This study focuses on modeling and analyzing the mechanical behavior of an Al AA6111 alloy during the DC casting process for rolling ingots with rectangular cross-sections. The evolution of hydrostatic pressure, stress, and strain near the solidus temperature was examined and correlated with hot tears in real DC-cast ingots. This approach provides insights into the link between casting conditions and defect formation, aiming to improve the quality of the final product.

2. Experimental Section

2.1. Materials

Two AA6111 ingots with a rectangular cross-section area of 200 mm × 600 mm and 400 mm in length were provided by the Arvida Research and Development Center of Rio Tinto Aluminum (Saguenay, QC, Canada). Table 1 shows the chemical composition of the AA6111 alloy, as determined by optical emission spectroscopy immediately before casting. Each ingot was cast with different water flow rates, called ‘Hot’ and ‘Cold’ conditions, in which the hot condition involved lower water flow rates and the cold condition used higher water flow rates (see Figure 2).

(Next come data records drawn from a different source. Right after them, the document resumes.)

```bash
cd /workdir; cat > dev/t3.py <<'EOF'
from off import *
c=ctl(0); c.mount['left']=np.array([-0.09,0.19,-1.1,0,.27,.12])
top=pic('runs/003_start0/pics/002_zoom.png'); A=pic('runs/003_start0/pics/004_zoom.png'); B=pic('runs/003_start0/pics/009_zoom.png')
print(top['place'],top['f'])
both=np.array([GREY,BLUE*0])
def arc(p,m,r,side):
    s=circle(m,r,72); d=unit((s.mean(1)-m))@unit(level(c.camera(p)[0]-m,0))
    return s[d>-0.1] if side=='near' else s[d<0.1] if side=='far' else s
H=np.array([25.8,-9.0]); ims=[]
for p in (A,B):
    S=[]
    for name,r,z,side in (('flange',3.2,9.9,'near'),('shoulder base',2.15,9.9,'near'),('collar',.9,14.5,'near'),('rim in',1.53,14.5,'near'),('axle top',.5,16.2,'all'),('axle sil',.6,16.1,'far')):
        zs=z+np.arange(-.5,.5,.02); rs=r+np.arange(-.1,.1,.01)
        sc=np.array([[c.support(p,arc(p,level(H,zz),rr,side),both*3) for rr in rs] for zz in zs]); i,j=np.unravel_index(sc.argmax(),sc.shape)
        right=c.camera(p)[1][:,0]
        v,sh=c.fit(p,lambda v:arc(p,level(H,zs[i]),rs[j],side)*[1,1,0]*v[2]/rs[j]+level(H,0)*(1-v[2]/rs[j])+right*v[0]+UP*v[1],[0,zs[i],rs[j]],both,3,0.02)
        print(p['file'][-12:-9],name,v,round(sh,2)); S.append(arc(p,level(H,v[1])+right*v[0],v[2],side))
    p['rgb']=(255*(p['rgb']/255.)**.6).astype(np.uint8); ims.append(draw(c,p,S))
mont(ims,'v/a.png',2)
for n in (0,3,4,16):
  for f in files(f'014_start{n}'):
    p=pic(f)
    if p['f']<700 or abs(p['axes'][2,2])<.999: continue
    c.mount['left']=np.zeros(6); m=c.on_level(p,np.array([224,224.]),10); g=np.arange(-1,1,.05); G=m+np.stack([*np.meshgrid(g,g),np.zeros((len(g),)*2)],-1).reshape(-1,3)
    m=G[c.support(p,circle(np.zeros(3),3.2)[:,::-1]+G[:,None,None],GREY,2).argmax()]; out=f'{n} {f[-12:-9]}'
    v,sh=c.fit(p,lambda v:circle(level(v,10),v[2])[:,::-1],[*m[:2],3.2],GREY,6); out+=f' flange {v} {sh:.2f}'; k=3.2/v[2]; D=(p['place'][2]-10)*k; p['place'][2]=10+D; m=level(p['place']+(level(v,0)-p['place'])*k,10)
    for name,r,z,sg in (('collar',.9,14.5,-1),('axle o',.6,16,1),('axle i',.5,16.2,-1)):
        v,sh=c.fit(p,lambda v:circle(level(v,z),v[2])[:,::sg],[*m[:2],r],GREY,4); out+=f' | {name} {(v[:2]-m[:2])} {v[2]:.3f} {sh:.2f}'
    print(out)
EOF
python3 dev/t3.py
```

Two thermocouples were embedded into the molten metal within the ingot near the base of the casting to record metal temperatures during the DC casting process. The thermocouples were placed in the ingot adjacent to the rolling and narrow faces at heights of 170 mm above the ingot and bottom block interface and 25 mm inside the surfaces and were hauled by the solidified metal. Figure 3 illustrates the thermocouple position in the ingot.

2.2. Model Description

The model was adapted based on a previous model developed by Sengupta et al. [27]. Due to the two planes of symmetry of the ingot, only a quarter section of the ingot and the bottom block were modeled. The symmetry planes are indicated in Figure 3. To better monitor the formation of the gap between them, both objects were meshed, ensuring that the nodes at the interface were aligned. The model geometry was meshed with cuboid elements, with a size range from 1.6 mm to 20 mm. The calculation was implemented in ABAQUS/CAE 2022 using the built-in FORTRAN user subroutines. ABAQUS was selected for this analysis due to its flexibility in handling user-defined heat transfer coefficients and temperature-dependent constitutive models. A FIELD subroutine was employed to monitor the formation of the gap between the ingot and the bottom block. Also, a FILM subroutine was used to calculate the complex heat transfer coefficients between the ingot and its immediate surroundings—air, water, and the bottom block. The results were extracted from the simulation using Python scripts. The computational regions and the thermal boundary conditions are depicted in Figure 4. The initial heat loss occurs at the direct contact between the molten metal and the water-cooled mold (primary cooling, A1), and at the interface between the bottom block and the ingot (A4), which includes the effects of gap formation during casting. In area A2, the water spray hits the ingot surface, while the water, free falling is observed in area A3. The heat loss along A6 is assumed to be zero due to the symmetry of the face, and area A7 is also assumed to have zero heat loss, as new material is continuously fed into the mold. In the simulation, the bottom block and ingot are kept in a fixed position. Consequently, the thermal boundary moves upward by following changes in casting speed. A continuous flow of liquid metal is simulated by gradually activating horizontal layers of elements (see Figure 4b). The initial temperature of the liquid metal was set at 670 °C, representing the pouring temperatures of the casting of AA6111. The ambient temperature was presumed to be 25 °C.
To prevent convergence difficulties caused by rigid body motion, applying appropriate mechanical boundary conditions is crucial. As a result, the lowest node at the ingot’s center was constrained by a virtual spring to prevent any separation between the bottom block and the ingot at that surface and center. Stresses, strains, and temperatures were determined based on the position of the ingot and how much time had passed. The focus was on the early stage of the process, known as the start-up phase. This start-up stage lasted up to 350 s.

2.3. Material Properties

DC casting models necessitate the incorporation of the alloy’s specific solidification path relevant to the simulation. Precisely identifying the start and end of solidification, as well as predicting the evolution in solid fraction with temperature, are extremely important. These parameters are closely intertwined with the mechanical properties in the semi-solid state. Consequently, to achieve reliable predictions of semi-solid stress–strain behaviors, an accurate representation of the alloy’s solidification path must be included in the model.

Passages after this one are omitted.